Based on Letourneau's misconduct, and the aggravating circumstances found, the referee recommended that Letourneau be suspended indefinitely with no right to apply for reinstatement for one year. The referee also recommended that Letourneau be permitted to reapply only if he had sought professional help to address his chronic inability to perform his duties in a timely manner and proves that he understands the root causes of his problem and has satisfactorily remedied it. We do not formally adopt the recommendation that Letourneau seek professional help as a requirement of his discipline.

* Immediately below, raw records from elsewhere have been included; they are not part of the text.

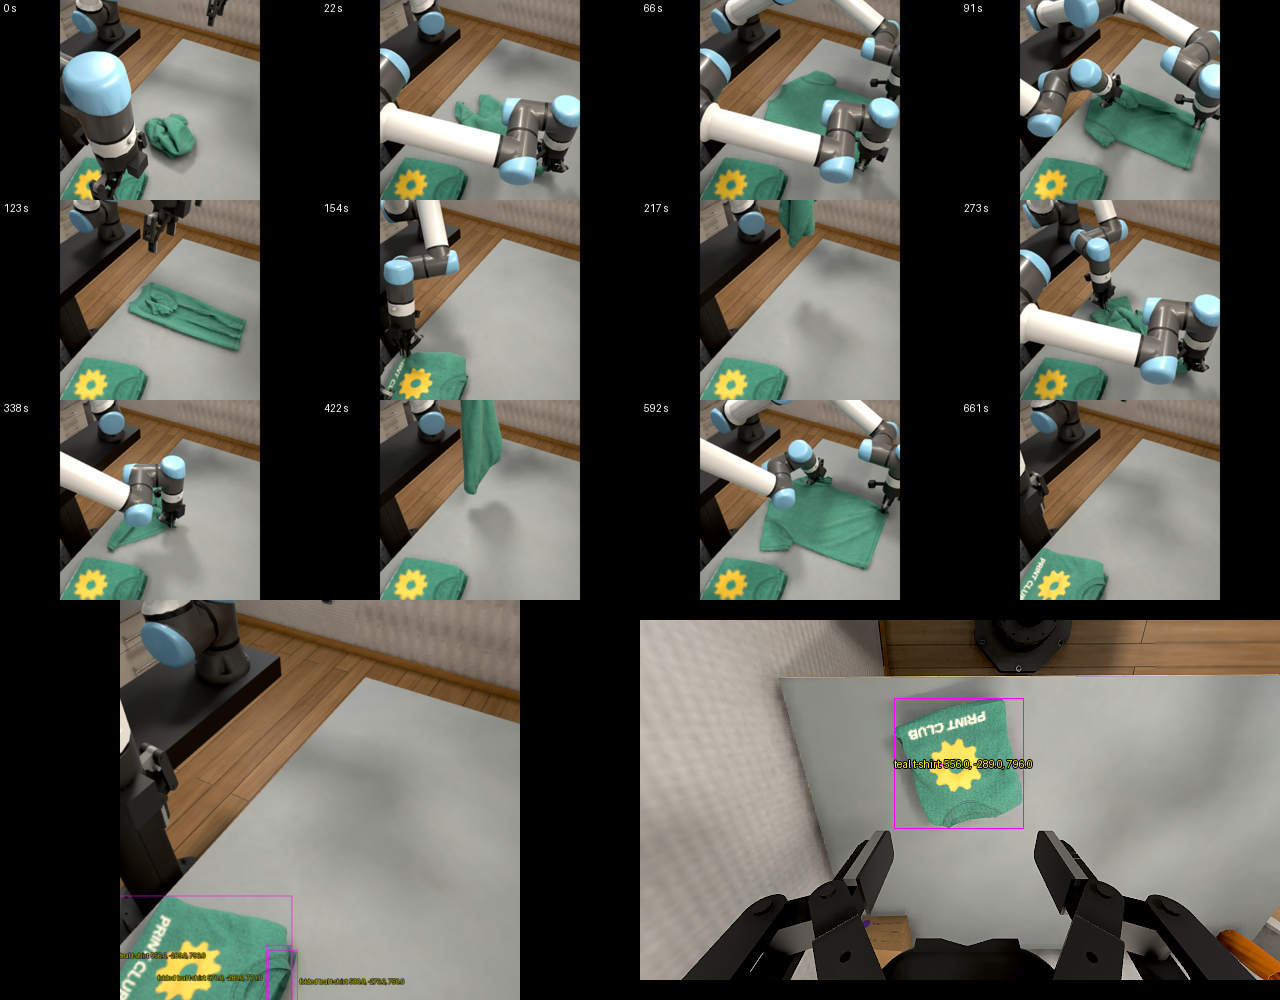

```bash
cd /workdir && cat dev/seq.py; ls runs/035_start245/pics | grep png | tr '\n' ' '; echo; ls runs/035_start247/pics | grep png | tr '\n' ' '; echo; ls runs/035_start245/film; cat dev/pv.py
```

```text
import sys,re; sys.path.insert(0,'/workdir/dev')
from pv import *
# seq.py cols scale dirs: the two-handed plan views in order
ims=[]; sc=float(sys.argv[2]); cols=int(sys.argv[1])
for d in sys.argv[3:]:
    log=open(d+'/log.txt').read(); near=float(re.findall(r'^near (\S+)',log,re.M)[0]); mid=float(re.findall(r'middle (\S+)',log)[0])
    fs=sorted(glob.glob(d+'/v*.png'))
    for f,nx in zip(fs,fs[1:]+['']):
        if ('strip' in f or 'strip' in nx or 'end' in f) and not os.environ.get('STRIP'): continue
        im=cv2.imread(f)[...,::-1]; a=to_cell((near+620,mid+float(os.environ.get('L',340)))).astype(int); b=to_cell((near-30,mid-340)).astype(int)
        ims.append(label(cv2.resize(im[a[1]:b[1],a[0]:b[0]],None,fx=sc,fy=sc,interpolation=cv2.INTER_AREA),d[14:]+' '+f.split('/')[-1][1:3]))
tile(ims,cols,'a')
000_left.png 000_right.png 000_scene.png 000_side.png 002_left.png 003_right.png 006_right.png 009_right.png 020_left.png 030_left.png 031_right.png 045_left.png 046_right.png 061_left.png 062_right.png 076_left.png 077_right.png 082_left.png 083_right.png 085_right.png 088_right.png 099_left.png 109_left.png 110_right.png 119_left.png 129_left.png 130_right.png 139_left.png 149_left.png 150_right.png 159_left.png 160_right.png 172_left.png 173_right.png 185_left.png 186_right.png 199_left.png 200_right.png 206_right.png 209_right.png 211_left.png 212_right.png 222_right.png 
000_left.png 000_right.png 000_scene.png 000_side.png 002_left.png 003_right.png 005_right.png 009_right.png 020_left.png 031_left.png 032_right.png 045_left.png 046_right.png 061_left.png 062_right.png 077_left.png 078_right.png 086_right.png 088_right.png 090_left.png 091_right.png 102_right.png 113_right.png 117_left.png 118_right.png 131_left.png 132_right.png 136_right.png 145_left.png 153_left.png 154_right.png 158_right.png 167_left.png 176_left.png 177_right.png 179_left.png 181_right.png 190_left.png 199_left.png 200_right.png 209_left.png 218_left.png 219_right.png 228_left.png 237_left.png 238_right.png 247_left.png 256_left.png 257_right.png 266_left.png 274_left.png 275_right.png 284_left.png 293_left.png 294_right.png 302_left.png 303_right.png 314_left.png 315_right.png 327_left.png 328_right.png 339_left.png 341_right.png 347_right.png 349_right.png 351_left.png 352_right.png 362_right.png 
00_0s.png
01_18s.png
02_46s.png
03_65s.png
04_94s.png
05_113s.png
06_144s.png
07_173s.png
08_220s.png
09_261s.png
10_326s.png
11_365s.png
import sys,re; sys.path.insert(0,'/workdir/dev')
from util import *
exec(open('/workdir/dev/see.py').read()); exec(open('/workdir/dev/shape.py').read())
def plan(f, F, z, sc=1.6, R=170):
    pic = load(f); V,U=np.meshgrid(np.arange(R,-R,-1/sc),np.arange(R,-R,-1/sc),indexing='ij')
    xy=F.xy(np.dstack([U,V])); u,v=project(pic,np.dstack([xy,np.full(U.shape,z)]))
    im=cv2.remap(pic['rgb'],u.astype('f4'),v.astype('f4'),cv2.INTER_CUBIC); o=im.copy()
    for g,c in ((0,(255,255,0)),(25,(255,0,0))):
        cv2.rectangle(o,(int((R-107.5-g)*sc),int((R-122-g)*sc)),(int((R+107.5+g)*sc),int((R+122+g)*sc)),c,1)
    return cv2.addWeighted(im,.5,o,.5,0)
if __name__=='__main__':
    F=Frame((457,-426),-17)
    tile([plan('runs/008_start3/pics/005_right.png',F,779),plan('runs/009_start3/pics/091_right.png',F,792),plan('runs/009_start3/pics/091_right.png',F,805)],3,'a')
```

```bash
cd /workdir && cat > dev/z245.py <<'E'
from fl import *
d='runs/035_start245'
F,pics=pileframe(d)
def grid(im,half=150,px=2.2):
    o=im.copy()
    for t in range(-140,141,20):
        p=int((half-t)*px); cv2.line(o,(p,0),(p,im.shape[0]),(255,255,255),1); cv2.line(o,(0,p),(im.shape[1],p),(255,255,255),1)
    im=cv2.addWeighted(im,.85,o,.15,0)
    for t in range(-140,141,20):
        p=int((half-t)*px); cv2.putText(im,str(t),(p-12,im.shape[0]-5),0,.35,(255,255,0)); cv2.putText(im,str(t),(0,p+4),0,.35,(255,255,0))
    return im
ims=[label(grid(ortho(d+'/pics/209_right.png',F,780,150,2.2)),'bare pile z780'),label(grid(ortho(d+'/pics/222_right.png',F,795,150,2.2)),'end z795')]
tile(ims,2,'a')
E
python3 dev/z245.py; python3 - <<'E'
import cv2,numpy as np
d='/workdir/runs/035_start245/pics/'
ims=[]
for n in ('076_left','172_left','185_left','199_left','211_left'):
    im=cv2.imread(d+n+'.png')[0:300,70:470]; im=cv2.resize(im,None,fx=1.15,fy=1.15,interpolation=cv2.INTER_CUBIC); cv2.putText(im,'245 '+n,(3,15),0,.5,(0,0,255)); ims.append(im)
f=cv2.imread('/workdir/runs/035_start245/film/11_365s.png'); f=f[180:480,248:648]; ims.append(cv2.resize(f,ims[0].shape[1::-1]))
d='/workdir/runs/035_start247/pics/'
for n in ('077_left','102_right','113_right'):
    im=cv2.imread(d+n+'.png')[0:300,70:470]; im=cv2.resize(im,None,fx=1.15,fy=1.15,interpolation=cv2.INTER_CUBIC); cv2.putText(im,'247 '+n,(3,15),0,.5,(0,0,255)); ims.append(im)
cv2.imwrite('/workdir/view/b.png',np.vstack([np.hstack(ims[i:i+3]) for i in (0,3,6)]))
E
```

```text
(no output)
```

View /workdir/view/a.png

Before any attorney may be reinstated, he must meet the standards for reinstatement. These standards include an acknowledgement of wrongdoing and indication that there has been a change of heart. Given the record before us, we see no compelling reason to otherwise deviate from the referee's recommendation.
Accordingly, we order that:
1. Respondent Dennis R. Letourneau be indefinitely suspended from the practice of law, effective 14 days after the filing of this order, and that he be ineligible to petition for reinstatement for a minimum of one year from the effective date of the suspension.
2. Letourneau shall comply with the requirements of Rule 26, RLPR (requiring notice of suspension to clients, opposing counsel, and tribunals).
3. If Letourneau seeks reinstatement, he shall comply with the requirements of Rule 18(a)-(c), RLPR.
4. Letourneau shall pay $900 in costs pursuant to Rule 24, RLPR.
So ordered.
Minn. R. Prof. Conduct 1.4. Before 2005, Rule 1.4(a) stated: "A lawyer shall keep a client reasonably informed about the status of a matter and promptly comply with reasonable requests for information." Minn. R. Prof. Conduct 1.4(a) (2004).